Consider checking out these resources: Harvest, USA at 215-342-7114; CrossOver Ministries at 859-277-4941; Exodus International at info@exodusnorthamerica.org; or the book Healing Homosexuality by Joseph Nicolosi, Psy.D.
Should I Perform on Demand?
Q. Lately my husband has asked me to perform oral sex on him even if we don't have full-blown sexual intercourse. I think God designed sexual intimacy for mutual pleasure. My husband's position is that if I loved him, I'd see performing oral sex as an act of sacrifice and it wouldn't matter if it led to intercourse. I'm not opposed to oral sex, but I feel cheapened when he asks for it outright. Am I silly to feel this way?
A. We believe that oral-genital stimulation is an acceptable form of sex play from a medical, physiological, and theological point of view. The issue of mutuality is an important component of sexual intimacy. It applies not only to forms of stimulation, but also to frequency, initiation, preference of location, and right of refusal. That seems to be the dilemma here.
It sounds as though you perceive your husband's desire for oral stimulation as a self-centered demand for service. If it's your perception that he is controlling in his requirements and accuses you of not loving him if you don't "obey," it's important to identify whether this is a distortion of reality on your part or a behavior disorder on his.
At times when a wife perceives her husband's desires as demands, it is related to her "filters." Some individuals see any request or preference of others as orders to be resisted. These filters are a reflection of developmental relationships. A controlling parent or other important person may have sensitized you to any message that sounds like an order. This is important to recognize so you can come to a better understanding of each other.
If your perception is not distorted, here are some approaches you can take. The first entails understanding the male psyche and sexuality. Men have not only a high sexual drive with sexual thoughts occurring frequently throughout the day, but they are also bombarded with sexual images that they may build fantasies around. Because of this, your husband may be expecting you to be awaiting an opportunity to gratify your desire to "have him" orally. Check it out with him. Maybe he'll share what his sexual fantasies and ideas are. Imagine his surprise to find out that's not true for you.

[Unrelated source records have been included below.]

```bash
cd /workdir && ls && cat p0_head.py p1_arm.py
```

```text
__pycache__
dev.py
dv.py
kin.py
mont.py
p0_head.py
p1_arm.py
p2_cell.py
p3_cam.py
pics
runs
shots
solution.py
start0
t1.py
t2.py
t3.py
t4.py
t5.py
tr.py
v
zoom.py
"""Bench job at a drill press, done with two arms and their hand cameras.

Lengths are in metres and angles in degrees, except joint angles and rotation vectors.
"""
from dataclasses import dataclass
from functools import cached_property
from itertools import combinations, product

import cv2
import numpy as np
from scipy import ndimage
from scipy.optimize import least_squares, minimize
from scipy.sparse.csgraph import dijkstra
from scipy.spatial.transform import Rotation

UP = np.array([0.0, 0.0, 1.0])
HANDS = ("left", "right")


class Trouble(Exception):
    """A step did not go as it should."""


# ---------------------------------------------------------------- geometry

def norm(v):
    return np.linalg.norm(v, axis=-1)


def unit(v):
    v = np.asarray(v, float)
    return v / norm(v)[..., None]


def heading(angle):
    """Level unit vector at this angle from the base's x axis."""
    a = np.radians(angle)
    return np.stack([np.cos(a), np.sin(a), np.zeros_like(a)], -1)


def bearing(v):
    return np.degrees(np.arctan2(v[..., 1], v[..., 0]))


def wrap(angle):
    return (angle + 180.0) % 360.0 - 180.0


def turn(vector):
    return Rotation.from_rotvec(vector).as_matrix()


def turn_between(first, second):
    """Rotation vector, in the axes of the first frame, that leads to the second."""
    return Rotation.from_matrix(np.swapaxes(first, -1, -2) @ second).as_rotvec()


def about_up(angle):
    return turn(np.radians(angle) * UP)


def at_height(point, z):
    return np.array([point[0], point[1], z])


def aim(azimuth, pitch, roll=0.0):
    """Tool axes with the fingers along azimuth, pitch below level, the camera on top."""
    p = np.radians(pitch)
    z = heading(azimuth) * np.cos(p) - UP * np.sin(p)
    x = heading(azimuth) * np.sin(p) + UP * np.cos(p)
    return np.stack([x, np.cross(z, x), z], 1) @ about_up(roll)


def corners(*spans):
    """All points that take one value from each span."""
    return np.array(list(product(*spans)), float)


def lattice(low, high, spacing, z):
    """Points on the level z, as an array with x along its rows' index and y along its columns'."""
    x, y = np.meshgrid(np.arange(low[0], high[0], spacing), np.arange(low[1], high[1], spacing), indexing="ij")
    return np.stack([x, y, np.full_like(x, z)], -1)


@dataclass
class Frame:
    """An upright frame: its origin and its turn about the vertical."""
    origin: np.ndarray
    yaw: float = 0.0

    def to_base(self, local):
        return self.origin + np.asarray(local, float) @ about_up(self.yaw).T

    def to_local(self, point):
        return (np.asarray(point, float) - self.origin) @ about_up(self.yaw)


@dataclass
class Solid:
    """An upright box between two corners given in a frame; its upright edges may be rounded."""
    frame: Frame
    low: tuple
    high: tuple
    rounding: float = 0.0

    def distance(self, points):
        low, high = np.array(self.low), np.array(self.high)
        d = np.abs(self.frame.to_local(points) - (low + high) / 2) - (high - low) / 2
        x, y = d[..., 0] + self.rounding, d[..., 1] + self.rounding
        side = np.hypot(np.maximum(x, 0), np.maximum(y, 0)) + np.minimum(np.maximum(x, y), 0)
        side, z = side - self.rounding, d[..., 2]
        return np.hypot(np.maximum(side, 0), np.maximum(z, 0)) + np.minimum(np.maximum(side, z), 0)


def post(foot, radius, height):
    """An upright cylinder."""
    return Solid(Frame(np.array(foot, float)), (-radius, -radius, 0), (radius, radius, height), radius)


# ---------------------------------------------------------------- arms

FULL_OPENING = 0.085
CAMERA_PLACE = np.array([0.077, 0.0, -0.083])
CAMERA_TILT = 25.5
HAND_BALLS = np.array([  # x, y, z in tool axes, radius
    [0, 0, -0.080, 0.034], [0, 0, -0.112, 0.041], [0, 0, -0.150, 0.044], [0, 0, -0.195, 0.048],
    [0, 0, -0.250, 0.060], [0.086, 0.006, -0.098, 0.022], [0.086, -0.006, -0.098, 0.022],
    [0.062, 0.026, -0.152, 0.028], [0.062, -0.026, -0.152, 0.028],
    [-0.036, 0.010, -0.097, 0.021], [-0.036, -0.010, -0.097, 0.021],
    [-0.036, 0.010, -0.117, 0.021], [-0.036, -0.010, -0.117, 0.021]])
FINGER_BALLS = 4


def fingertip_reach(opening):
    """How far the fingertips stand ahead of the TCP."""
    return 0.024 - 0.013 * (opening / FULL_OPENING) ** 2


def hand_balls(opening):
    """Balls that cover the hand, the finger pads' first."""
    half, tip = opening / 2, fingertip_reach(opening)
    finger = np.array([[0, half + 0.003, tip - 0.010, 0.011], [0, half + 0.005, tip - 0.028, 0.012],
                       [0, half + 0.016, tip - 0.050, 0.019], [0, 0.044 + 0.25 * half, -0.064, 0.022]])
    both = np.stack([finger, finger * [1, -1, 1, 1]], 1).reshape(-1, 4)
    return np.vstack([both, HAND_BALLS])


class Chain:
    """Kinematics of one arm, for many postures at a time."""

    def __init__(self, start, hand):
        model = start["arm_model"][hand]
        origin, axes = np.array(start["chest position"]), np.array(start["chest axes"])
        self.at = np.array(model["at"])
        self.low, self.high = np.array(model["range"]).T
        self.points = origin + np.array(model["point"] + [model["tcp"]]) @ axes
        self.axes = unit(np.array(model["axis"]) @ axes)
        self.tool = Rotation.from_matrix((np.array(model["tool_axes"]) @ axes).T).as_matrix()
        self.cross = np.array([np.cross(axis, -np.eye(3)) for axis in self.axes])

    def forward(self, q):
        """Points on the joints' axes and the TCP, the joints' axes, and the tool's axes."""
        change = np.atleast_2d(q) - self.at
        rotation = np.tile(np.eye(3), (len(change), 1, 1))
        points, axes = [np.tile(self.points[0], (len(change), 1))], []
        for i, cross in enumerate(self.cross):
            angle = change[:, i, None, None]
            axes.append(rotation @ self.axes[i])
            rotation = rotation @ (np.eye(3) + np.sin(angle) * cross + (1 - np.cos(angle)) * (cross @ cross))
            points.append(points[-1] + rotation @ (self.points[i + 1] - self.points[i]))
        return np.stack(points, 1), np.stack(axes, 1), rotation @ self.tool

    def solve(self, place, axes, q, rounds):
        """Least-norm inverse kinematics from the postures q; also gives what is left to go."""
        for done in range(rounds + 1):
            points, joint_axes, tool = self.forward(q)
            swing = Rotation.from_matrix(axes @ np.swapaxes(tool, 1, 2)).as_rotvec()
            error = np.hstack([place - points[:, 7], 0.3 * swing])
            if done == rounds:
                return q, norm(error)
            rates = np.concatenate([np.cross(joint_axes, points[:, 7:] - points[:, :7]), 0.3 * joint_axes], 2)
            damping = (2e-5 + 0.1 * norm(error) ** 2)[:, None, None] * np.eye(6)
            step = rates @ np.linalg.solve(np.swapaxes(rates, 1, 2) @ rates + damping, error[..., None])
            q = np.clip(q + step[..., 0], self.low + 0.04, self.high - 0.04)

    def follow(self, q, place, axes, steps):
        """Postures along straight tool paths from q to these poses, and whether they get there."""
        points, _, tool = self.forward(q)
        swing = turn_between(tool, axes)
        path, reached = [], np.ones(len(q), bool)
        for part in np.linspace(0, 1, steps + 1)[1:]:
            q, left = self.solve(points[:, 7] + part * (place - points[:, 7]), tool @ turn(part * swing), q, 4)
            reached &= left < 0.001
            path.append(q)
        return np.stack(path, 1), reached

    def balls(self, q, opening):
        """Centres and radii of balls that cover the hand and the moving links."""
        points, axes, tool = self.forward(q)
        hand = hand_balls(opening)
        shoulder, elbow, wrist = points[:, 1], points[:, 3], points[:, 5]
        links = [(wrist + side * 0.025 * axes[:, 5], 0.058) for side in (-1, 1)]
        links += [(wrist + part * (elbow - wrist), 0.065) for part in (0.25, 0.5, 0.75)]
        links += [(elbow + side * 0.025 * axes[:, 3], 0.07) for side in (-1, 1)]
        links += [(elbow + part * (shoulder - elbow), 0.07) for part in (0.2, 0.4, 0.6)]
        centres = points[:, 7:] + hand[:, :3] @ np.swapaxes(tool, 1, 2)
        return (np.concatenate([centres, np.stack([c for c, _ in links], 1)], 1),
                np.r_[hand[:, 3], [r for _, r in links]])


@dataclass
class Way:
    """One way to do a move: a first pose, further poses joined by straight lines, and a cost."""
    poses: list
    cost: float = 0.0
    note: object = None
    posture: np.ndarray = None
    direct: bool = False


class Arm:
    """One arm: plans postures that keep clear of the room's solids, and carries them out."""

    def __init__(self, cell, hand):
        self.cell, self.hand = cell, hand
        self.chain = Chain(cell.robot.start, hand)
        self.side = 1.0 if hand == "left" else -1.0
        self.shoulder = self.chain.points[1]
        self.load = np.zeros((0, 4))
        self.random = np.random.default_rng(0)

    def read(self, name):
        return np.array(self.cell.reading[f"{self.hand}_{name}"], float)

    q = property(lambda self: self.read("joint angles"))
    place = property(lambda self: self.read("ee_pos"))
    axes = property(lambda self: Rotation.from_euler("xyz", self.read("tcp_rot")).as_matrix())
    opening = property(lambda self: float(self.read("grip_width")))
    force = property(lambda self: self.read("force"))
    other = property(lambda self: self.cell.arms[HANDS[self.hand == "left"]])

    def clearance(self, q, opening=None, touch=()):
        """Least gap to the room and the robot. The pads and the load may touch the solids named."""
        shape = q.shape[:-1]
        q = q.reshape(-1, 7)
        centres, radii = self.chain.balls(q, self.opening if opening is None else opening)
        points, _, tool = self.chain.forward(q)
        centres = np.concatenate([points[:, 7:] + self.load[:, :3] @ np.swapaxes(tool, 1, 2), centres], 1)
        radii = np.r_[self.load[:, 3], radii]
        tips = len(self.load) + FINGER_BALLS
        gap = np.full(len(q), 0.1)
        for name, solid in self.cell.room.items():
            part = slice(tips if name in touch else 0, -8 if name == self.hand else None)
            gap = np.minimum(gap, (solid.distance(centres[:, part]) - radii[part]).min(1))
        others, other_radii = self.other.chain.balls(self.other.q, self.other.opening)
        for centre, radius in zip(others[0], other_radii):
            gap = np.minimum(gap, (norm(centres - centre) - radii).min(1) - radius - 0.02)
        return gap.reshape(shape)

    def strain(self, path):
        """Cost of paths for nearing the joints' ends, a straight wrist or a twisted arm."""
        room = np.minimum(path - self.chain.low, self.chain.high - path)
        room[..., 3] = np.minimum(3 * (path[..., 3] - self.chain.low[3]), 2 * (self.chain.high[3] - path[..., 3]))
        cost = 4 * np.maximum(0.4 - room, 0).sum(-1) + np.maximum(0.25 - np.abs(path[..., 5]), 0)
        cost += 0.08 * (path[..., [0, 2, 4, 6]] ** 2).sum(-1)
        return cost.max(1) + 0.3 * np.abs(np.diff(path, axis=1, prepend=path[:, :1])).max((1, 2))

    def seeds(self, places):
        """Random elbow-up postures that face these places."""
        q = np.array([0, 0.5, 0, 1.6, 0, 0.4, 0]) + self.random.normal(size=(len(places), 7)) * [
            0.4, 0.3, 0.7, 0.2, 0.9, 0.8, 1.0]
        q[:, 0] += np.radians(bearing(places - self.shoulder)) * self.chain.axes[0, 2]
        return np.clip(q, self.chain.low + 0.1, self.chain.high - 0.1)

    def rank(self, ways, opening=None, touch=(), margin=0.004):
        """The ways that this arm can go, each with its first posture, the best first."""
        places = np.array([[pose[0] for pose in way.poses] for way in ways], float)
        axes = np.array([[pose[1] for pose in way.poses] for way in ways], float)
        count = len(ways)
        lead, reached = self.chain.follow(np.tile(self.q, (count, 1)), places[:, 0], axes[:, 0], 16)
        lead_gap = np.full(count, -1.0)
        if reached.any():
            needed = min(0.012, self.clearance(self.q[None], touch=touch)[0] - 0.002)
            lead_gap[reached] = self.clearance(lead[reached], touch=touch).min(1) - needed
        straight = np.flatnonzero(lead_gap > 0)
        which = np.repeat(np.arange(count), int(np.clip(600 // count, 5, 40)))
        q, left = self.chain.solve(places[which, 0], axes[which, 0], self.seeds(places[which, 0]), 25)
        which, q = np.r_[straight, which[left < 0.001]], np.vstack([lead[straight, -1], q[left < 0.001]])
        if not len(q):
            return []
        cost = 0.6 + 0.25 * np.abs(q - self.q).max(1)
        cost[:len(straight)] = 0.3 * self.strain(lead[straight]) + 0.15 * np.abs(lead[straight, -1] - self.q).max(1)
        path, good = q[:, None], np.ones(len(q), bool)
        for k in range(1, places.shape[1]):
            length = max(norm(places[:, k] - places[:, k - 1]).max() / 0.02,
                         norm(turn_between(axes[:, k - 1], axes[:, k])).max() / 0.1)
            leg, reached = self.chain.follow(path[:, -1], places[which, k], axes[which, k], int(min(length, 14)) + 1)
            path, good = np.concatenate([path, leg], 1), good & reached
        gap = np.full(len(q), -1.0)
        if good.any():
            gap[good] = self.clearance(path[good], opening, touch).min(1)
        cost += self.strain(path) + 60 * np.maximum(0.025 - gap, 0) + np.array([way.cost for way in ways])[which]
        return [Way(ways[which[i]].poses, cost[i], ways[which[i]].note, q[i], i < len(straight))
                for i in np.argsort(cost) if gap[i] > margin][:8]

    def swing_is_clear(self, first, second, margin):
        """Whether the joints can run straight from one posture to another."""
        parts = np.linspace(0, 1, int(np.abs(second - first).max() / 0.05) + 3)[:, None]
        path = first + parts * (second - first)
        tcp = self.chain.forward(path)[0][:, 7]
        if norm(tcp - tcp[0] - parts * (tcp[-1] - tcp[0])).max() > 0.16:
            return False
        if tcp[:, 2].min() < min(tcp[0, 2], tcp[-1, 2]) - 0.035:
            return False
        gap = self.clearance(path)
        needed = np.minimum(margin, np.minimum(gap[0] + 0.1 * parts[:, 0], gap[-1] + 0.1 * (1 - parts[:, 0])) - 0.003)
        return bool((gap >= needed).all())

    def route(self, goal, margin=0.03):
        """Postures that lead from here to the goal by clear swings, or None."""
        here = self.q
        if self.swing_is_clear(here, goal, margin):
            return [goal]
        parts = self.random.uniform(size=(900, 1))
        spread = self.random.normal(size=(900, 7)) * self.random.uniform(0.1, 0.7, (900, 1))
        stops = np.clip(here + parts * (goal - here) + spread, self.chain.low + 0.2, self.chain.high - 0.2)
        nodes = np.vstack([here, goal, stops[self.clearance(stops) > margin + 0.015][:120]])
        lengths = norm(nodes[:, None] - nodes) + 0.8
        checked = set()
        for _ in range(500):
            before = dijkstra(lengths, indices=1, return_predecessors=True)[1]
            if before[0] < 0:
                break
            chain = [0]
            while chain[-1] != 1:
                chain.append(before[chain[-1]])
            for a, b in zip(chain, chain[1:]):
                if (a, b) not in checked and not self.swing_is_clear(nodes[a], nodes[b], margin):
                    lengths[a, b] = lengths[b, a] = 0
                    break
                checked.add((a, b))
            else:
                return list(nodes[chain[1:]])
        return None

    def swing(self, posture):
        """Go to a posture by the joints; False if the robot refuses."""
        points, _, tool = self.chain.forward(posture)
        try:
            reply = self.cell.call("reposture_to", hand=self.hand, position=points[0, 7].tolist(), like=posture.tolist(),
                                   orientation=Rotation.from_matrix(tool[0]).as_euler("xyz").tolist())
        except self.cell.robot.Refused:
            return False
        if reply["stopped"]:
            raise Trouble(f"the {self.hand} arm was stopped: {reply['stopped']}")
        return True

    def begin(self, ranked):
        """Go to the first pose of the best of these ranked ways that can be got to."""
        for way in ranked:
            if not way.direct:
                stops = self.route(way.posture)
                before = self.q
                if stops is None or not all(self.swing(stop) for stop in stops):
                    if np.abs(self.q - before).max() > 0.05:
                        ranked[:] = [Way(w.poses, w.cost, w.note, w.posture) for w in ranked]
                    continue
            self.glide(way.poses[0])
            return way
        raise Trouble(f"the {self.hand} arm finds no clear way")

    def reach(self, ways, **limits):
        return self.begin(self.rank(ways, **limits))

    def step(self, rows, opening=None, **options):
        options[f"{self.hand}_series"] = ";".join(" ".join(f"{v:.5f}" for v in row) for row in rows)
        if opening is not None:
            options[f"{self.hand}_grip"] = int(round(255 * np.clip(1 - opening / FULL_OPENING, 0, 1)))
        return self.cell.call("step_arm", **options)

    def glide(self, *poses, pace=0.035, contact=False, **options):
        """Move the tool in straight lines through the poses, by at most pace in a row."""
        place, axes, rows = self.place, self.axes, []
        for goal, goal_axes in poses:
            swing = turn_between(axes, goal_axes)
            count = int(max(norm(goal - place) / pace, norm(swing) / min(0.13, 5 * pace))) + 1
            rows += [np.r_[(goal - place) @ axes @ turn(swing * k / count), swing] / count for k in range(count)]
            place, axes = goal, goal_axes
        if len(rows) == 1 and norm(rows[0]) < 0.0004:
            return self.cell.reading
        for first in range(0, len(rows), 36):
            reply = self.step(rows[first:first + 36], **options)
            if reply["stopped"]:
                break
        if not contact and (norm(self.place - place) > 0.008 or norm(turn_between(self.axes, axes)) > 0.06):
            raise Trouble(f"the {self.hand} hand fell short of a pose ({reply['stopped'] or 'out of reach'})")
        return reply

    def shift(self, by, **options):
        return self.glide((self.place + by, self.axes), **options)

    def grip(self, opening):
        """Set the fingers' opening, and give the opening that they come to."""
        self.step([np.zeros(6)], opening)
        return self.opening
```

The second project to work on is your attitude about his self-centeredness. We can see and respond to the desires of each other in one of two ways. The first is to see the desires as problems with which the other person has to deal. The other way is to see those desires not as demands, but as opportunities to show love.
Lastly, we've also found one other ingredient for marital growth into oneness that is important. That is to practice good communication in areas of dissonance. Just as you can benefit from understanding your husband's sexuality, he can benefit from understanding your emotions. Learn to express your feelings and desires in "straight talk," that is, in first-person sentences about you. Avoid talking about his behavior with blaming "you" statements. Instead, use "I" statements to focus on what's going on inside you. For instance, rather than saying, "You are so selfish with your demands for sex from me when it's just for your pleasure," try, "I want us to be closer sexually and that works better for me when our sex focuses on both our needs. Can we work on that?"
Such straight talk communiqués can be coupled with a self-giving expression of love that responds to his desires as an opportunity to give. Imagine his surprise if you said, "I want you to know how completely I love you and how excited I am that I can show it in such a private way. I hope this is a delight for you!"
Melissa and Louis McBurney, M.D., are marriage therapists and co-founders of Marble Retreat in Marble, Colorado, where they counsel clergy couples.